China’s benchmark lending rates have remained unchanged on Thursday, according to the People’s Bank of China. This decision was expected, as the central bank had previously held its key policy rate earlier this month. Despite this, economists believe that Beijing will need to provide additional support to bolster the country’s struggling economy.
Loan Prime Rates Hold Steady
The one-year loan prime rate (LPR) has been kept at 3.55%, while the five-year LPR remains unchanged at 4.2%. These rates are calculated on a monthly basis, taking into account the interest rates charged by 18 designated commercial banks to their top clients.
Anticipated Move Following Key Policy Rate Hold
The decision to maintain the rates was widely anticipated after the central bank chose not to make any changes to its key policy rate, which determines the interest rates for medium-term lending facilities. This move was announced earlier this week.
Previous Rate Adjustments Aimed at Stimulating Growth
Future Support Measures and Monetary Divergence
A senior official from the central bank recently stated that tools such as the reserve requirement ratio and medium-term lending facilities would be utilized to support the world’s second-largest economy. However, economists caution that further rate cuts may put additional pressure on the Chinese yuan due to the differing monetary policies between China and the United States. As a result, they urge Beijing to focus on delivering more fiscal support in order to address economic challenges effectively.

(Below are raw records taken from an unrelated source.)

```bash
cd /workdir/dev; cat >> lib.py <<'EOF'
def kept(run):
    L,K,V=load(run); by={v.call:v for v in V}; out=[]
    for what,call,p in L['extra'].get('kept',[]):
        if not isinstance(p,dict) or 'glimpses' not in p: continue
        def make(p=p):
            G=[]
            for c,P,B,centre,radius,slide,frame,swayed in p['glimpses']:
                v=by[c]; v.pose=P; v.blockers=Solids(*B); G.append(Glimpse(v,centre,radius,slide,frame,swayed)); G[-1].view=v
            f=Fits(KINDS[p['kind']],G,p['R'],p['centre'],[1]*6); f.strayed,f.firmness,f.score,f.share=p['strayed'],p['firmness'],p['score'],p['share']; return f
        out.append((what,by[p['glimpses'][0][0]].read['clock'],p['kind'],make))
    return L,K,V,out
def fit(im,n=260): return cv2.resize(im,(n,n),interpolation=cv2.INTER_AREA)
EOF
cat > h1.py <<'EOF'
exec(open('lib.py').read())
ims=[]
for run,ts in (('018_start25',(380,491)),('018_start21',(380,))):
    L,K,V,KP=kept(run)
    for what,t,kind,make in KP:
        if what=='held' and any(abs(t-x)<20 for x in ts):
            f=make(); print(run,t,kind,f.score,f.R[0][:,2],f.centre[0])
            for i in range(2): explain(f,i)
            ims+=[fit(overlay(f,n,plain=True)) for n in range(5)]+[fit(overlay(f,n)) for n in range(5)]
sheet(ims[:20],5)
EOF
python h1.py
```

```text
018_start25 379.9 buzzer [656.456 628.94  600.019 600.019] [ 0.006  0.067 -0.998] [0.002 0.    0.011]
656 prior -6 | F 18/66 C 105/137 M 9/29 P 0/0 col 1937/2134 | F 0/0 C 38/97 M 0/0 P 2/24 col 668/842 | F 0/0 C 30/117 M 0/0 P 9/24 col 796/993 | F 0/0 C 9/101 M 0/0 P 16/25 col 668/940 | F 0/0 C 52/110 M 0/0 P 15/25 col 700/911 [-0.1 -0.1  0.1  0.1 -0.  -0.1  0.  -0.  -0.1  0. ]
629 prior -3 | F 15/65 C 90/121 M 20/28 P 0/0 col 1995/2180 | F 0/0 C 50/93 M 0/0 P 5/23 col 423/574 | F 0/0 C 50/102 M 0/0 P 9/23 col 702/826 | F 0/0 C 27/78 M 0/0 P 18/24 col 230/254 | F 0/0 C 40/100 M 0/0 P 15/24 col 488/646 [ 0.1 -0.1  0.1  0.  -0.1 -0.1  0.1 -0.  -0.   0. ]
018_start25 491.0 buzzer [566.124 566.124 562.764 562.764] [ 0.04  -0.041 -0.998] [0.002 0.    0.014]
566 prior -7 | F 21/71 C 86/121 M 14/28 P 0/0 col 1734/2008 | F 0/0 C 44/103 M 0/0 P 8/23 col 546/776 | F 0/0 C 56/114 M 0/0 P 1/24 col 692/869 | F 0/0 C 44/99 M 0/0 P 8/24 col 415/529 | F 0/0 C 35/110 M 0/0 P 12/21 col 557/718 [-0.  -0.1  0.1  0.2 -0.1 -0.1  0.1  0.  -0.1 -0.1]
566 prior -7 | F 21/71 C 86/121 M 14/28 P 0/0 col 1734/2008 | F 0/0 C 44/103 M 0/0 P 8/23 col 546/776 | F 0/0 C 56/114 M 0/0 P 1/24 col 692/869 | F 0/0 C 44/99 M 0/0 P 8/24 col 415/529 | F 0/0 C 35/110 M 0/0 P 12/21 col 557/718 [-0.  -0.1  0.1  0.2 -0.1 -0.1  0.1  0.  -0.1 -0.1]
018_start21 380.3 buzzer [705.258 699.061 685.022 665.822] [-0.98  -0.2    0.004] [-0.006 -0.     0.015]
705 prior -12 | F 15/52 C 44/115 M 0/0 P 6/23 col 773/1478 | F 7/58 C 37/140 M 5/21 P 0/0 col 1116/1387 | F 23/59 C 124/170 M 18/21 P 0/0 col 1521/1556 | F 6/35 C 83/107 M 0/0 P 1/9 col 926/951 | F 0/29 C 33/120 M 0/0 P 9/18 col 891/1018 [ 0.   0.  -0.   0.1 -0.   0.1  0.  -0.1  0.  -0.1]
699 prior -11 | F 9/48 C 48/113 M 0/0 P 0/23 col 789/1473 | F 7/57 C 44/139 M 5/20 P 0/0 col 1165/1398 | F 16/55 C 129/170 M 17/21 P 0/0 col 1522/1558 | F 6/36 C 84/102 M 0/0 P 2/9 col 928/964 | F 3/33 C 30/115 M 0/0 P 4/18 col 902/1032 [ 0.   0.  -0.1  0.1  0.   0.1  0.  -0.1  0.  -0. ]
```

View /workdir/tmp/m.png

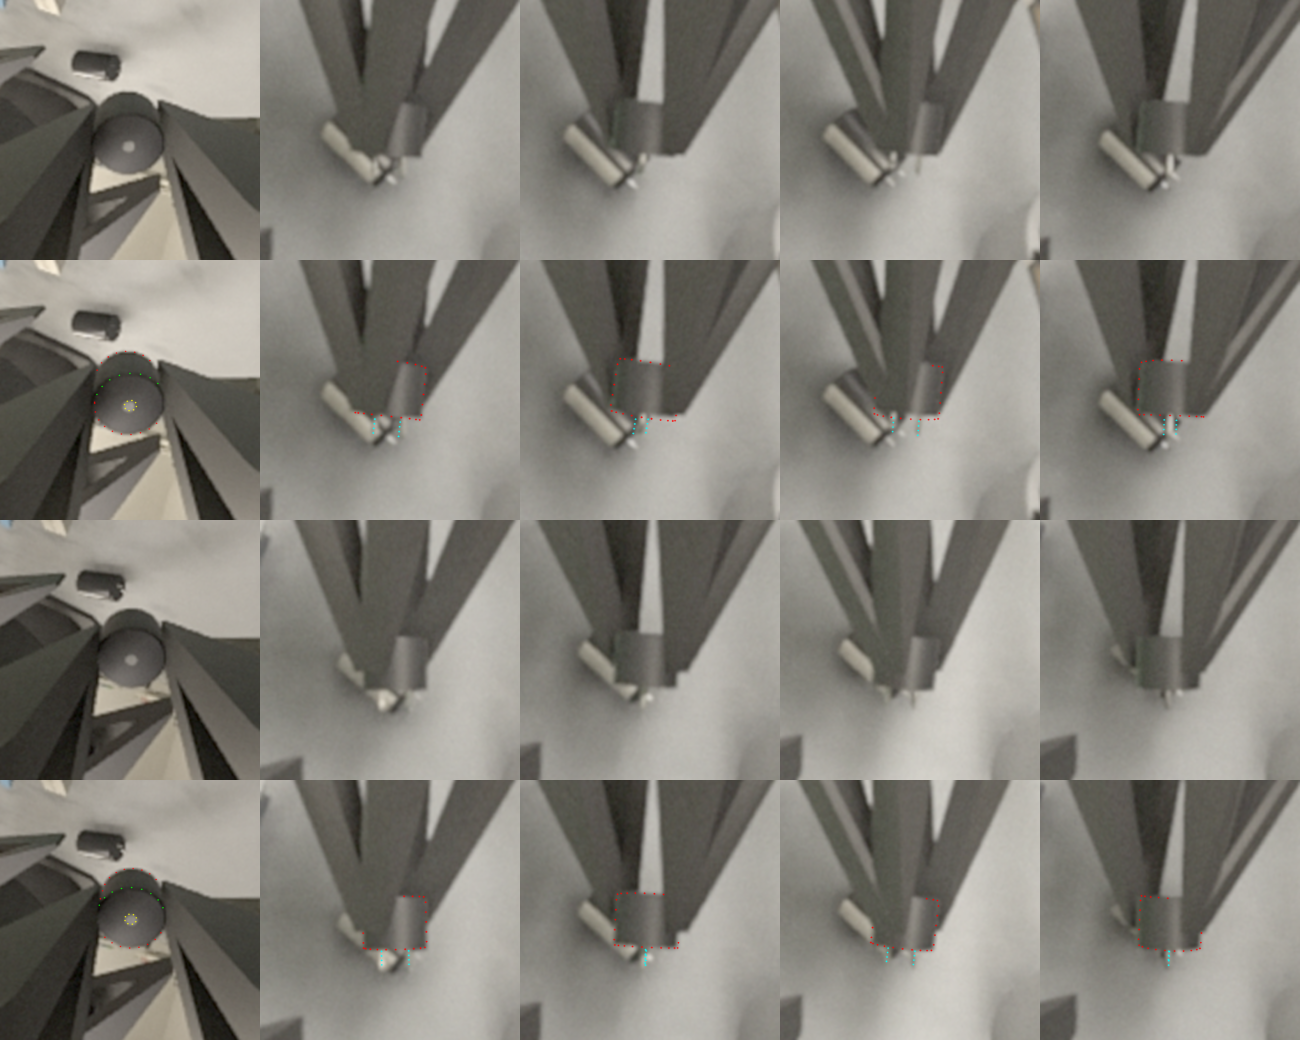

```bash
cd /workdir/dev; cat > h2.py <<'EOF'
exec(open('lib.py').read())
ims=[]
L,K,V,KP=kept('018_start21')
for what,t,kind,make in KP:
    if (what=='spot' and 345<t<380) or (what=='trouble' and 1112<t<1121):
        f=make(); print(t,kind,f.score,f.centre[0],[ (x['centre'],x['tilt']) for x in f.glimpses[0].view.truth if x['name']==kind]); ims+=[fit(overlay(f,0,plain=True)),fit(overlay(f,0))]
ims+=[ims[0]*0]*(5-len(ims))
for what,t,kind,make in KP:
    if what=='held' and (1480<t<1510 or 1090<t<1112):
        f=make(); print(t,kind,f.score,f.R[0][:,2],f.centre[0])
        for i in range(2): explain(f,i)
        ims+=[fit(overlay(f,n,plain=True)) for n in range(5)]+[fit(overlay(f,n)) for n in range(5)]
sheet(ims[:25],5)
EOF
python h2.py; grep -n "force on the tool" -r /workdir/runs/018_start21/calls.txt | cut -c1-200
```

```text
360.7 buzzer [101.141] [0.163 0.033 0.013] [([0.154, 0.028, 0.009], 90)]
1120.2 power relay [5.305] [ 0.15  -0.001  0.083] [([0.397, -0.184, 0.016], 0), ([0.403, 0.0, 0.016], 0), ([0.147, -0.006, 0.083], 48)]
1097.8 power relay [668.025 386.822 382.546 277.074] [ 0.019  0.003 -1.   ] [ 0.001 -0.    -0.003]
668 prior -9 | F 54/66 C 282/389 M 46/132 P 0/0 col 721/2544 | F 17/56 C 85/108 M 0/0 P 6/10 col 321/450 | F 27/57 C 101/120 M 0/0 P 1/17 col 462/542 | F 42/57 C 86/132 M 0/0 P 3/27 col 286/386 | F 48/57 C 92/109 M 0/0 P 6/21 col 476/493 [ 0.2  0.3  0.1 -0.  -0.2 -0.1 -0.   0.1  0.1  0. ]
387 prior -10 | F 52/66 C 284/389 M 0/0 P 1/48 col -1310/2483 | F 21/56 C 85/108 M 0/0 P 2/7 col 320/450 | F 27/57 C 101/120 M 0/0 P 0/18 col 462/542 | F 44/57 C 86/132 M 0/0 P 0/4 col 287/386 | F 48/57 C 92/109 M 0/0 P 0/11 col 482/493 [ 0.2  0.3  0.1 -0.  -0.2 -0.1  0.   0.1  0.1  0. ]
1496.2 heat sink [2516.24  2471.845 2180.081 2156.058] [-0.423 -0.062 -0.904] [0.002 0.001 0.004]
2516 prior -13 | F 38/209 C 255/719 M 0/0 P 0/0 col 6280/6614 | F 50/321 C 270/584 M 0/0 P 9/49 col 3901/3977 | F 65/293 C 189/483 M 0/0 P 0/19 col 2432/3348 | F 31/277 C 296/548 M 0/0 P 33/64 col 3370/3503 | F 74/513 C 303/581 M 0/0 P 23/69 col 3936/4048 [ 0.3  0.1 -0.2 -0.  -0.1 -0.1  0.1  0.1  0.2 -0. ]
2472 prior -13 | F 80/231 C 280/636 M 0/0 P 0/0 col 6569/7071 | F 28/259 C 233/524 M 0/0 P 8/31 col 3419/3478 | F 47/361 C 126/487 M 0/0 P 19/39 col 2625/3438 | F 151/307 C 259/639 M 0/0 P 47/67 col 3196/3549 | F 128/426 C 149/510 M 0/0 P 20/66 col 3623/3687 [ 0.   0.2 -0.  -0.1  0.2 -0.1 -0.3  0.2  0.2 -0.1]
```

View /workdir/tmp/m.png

Chinese Central Bank Relaxes Rules on Overseas Borrowing
In a recent development, the People’s Bank of China (PBOC) has decided to loosen its regulations, allowing companies to borrow more from overseas. The PBOC has raised its macro-prudential parameter for both companies and financial institutions’ cross-border funding from 1.25 to 1.5, effective immediately. This policy change is expected to have positive implications by attracting more foreign capital, which could potentially help to strengthen the weakening yuan.
China’s economy faced major setbacks in the second quarter. The recent release of official data revealed that it barely experienced any growth compared to the first quarter. Furthermore, youth unemployment reached a record high in June. Economists believe that Beijing currently grapples with several challenges including weak domestic consumption, dampened business confidence, plummeting exports, and an extended property market downturn.
Despite these difficulties, the market has been disappointed with Beijing’s response so far. The government has refrained from implementing any significant measures of stimulus, highlighting its limited options given the mounting government debts. However, China’s Politburo, which is the country’s top decision-making body, is scheduled to hold a meeting on economic affairs later this month. It is widely anticipated that during this meeting, the government will announce additional stimulus measures in an effort to revitalize economic growth.